Андрей грустно усмехнулся, замотал головой, и сунул пистолет обратно Николаю.

— Перестань, Николай. Что за ребячество — с пистолетиком бегать… Там будут пулемёты и танки — куда уж тут с пестиком… Уберёшь одного — придёт другой. Смерть ведь не в оружии — а в людях; и даже не в конкретных людях — а в идеях, которые в головах, в миллионах голов одновременно… Да и сам знаешь — глупость это, стрелять из пистолета в прошлое…

— Возьми! Кому говорят — пригодится!

— Стрелять бесполезно. Надо драться за умы людей, — в глазах Андрея сверкнуло неожиданное упрямство. — Я должен объяснить людям, чем всё кончится. Ведь они просто хотят лучшей жизни — и ни за что бы не ввязались, знай, чем оно обернётся.

— Вот умный ты человек, Андрей. Зачем глупости тогда говоришь? — Николай печально обнял руль, с сожалением глядя на Андрея. — Ты хочешь людей переделать?! Наивный… Поверь, там некому проповедовать. Ты же не с людьми будешь говорить — а с программой. Со взбесившимся мещанством, прикусившим людей. Представь толпы журденов — притом уверенных, что ты стоишь у них на пути; уверенных, что это ты персонально виноват в том, что они едят щи, а не фуа-гра, и что перед ними, такими возвышенными и благородными дворянами духа, быдло шапки не ломает. Они же уверены, что их персонально ничего плохое не коснётся… Я-то знаю. Сам был — если не таким, то среди таких. Это лечится только кровью; в лучшем случае — чужой кровью… Но стрелять ты не хочешь. Значит — ты обречён.

— Может, ты и прав… Но я — должен попытаться. Посмотрим. Есть те, кого не спросили…

— А ещё там будет, — продолжал Николай веско, — тьма-тьмущая подонков, взалкавших власти. Ты и не знаешь, что это такое на самом деле — жажда власти! Это же психическое заболевание, патология! Нам, нормальным людям, этого не понять… Властолюбцы ради своего кусочка власти будут убивать, предавать, продавать, приводить врагов, расчленять. Но при этом они будут потрясать красивыми словесами, обещать всем блага и скорое процветание. И им охотно поверят — потому что захотят верить. Это будет литься на людей с экранов, из книг и газет… Это будет очень заманчиво!.. И представь себе: тут появляешься ты, малюсенький и неслышный по сравнению с телеувеличенными — ничего хорошего не обещающий, со своими грустными пророчествами, вставший на пути к такому близкому счастью…

— Ничего не пытаться сделать? Тогда лучше пойти и сразу застрелиться.

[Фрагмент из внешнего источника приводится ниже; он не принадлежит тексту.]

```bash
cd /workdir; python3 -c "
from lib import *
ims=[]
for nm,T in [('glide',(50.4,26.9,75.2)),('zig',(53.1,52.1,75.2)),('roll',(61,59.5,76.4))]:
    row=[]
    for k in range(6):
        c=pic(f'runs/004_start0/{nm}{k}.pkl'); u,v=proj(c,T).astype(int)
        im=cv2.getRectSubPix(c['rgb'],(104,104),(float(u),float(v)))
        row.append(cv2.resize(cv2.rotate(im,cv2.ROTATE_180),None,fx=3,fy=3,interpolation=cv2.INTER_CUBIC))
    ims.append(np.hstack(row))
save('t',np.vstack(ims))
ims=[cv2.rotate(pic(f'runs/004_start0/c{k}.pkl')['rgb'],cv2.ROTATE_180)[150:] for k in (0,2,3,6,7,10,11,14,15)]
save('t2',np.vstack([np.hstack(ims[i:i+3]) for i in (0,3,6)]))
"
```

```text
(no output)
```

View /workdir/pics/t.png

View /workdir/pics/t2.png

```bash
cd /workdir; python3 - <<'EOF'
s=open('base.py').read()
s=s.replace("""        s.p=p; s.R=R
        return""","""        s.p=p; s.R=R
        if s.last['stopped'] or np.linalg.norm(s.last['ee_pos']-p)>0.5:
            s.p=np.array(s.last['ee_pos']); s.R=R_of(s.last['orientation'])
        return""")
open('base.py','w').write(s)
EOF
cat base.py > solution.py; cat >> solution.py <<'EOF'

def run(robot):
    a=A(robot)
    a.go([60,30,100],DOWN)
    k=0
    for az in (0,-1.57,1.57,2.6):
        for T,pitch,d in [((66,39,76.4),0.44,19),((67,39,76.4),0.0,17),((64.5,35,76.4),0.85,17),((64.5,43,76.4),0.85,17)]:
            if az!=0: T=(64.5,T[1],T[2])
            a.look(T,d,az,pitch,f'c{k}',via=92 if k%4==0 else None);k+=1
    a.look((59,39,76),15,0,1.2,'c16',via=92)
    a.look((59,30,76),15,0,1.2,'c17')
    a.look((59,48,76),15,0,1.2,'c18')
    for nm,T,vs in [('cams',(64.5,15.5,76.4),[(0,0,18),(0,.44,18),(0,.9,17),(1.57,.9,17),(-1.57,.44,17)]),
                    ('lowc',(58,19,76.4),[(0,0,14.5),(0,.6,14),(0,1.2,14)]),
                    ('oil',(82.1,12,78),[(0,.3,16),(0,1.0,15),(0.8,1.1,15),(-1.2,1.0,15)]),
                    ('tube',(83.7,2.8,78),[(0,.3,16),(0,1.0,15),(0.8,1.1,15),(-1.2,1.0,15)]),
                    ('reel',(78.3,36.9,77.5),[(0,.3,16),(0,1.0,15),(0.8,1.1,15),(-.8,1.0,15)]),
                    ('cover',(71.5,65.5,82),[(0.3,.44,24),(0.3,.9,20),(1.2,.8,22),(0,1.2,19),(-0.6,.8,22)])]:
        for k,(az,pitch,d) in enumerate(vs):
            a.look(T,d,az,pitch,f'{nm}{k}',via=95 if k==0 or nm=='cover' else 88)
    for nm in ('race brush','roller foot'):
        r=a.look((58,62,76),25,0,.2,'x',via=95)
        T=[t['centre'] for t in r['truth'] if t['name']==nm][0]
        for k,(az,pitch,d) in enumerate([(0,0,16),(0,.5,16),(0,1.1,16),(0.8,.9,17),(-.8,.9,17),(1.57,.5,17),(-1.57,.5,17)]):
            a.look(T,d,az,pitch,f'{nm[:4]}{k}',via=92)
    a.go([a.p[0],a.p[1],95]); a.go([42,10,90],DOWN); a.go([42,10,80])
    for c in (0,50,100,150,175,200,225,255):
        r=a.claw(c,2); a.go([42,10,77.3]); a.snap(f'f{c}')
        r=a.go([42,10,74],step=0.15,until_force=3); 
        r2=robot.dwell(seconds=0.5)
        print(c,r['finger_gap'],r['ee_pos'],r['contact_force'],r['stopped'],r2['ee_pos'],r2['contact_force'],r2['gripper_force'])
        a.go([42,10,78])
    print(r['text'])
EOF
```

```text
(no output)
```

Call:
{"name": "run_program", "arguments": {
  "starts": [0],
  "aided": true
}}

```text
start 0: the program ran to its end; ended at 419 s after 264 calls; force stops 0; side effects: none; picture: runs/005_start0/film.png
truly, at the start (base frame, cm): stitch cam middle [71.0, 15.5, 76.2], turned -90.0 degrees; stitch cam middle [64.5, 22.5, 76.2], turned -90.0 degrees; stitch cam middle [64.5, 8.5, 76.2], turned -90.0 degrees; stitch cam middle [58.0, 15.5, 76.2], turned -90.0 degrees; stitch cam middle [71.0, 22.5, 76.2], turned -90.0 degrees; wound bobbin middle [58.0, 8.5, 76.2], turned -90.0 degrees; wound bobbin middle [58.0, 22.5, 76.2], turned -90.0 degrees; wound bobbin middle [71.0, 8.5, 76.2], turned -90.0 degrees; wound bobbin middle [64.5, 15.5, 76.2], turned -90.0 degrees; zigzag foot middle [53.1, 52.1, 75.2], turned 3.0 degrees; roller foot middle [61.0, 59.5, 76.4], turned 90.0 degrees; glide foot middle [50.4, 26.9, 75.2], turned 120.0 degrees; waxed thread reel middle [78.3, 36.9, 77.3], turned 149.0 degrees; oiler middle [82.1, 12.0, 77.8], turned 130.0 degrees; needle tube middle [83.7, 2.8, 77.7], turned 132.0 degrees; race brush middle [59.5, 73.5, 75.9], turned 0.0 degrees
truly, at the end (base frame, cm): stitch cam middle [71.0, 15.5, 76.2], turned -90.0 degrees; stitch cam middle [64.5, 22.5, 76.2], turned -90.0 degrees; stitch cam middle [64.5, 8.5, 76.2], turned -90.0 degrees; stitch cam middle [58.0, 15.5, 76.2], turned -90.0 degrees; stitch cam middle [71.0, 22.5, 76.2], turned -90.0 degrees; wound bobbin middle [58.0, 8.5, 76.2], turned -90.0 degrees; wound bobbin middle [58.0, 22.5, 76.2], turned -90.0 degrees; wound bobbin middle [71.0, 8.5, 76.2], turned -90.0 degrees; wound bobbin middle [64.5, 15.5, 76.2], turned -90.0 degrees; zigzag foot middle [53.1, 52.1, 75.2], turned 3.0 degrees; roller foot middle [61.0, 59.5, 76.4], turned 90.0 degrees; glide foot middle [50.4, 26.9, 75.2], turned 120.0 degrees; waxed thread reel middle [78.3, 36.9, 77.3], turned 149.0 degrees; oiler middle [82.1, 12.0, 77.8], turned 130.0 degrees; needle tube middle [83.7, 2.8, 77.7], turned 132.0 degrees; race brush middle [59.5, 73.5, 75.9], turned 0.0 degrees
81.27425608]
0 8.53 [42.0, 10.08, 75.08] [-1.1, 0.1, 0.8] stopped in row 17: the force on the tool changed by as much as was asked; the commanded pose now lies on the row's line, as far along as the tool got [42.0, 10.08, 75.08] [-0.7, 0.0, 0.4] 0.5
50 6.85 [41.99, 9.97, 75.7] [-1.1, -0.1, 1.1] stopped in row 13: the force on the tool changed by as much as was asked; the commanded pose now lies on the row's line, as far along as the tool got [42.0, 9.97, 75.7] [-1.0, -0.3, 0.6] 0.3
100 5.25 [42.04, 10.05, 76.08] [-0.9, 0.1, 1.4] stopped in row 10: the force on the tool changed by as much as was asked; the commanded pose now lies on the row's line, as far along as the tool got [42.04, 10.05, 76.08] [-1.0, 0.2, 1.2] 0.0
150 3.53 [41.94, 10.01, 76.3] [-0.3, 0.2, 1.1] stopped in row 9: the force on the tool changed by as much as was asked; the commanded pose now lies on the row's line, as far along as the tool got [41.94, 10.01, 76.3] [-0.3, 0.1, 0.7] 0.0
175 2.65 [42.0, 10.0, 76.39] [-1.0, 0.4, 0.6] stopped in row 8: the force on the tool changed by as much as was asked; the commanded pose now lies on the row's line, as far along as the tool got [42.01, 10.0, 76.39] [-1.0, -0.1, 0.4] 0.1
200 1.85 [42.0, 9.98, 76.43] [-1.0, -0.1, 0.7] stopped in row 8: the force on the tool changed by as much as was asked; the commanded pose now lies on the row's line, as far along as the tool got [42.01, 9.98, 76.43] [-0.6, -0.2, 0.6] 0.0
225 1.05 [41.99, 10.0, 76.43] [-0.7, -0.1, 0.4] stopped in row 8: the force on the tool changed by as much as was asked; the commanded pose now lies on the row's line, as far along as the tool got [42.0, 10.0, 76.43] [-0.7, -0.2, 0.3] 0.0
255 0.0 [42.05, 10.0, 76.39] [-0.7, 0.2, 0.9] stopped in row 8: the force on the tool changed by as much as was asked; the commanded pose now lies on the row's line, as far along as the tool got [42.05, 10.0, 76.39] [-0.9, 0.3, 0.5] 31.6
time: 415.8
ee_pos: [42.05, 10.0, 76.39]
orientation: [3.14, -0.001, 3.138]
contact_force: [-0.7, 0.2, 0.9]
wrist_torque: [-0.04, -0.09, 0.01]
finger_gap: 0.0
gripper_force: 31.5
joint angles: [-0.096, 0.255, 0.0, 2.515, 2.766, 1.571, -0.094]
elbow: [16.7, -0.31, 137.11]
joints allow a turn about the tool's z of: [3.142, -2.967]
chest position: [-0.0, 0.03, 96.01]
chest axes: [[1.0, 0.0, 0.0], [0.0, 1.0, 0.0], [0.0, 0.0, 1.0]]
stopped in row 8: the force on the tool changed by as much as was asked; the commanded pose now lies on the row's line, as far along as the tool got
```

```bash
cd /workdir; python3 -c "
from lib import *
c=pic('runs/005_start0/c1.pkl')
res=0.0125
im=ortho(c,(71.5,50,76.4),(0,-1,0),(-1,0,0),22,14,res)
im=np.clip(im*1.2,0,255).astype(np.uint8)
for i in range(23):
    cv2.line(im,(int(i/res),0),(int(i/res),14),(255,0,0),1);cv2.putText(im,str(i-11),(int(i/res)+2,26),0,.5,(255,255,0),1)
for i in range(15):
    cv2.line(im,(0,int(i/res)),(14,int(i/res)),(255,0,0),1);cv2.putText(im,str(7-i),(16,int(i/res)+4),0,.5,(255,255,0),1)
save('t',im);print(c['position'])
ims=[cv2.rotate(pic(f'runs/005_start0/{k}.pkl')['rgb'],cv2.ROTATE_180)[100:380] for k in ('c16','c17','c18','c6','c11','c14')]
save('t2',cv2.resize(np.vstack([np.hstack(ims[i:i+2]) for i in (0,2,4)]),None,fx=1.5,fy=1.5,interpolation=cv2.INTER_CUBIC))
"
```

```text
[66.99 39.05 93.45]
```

— Застрели Дудаева — и спасайся… — Николай с силой засунул пистолет Андрею за пояс. — Люди испортились, ты им ничем не поможешь. Разве что палачей из жалости постреляешь.

— Нет, Николай. Люди — самое ценное, что есть на свете. Можно потерять страну, богатства, нефть, годы — но людей бросать нельзя. С людьми надо терпеливо. Они ведь не все плохие — плохих людей меньшинство; плохие просто вопят и гадят громче, и оттого кажется, что их много. Да люди ведь и раскаяться могут… Главное, людям даже намёка нельзя давать на то, что их бросили или не уважают. В этом большая ошибка наших: нет, чтобы показательно сдувать с людей пылинки и бахвалиться этим на каждом углу, как делают западники — наши устало молчат, мол, дела скажут лучше слов… А людям надо объяснять — постоянно, терпеливо и с уважением — потому что твоих дел могут просто не понять. Так что драка будет за головы людей. За ценности. Своих не бросим!

— За головы людей… — Николай скептически вздохнул, и вдруг хлопнул себя по лбу. — Слушай, да что мы тут философию развели?! С чего мы вообще решили, что ты вернёшься домой?

— О чём ты? — хмуро спросил Андрей.

— Никто же не обещал, что ты вернёшься обратно, в восемьдесят пятый. «Эвакуация» — а куда, не сказано. Ты — парень талантливый. Голова. Вот, наверное, и решили тебя прибрать для будущего — раз всё равно пропадёшь. Спасти. А на экскурсию послали — чтобы сам во всём убедился, чтоб сговорчивым был…

— Не знаю… Слишком сложно получается. Думаю, это не так. Не бойся: своих не бросим!

Андрей похлопал Николая по плечу. Странное дело: словно это он собирался защитить Николая от беды — а не наоборот.

— Чудной ты, Андрей… Может, всё-таки останешься? Пропадёшь… — Николай вставил ключ зажигания. Ожило радио: диктор по-прежнему с наслаждением токовал об экономических успехах.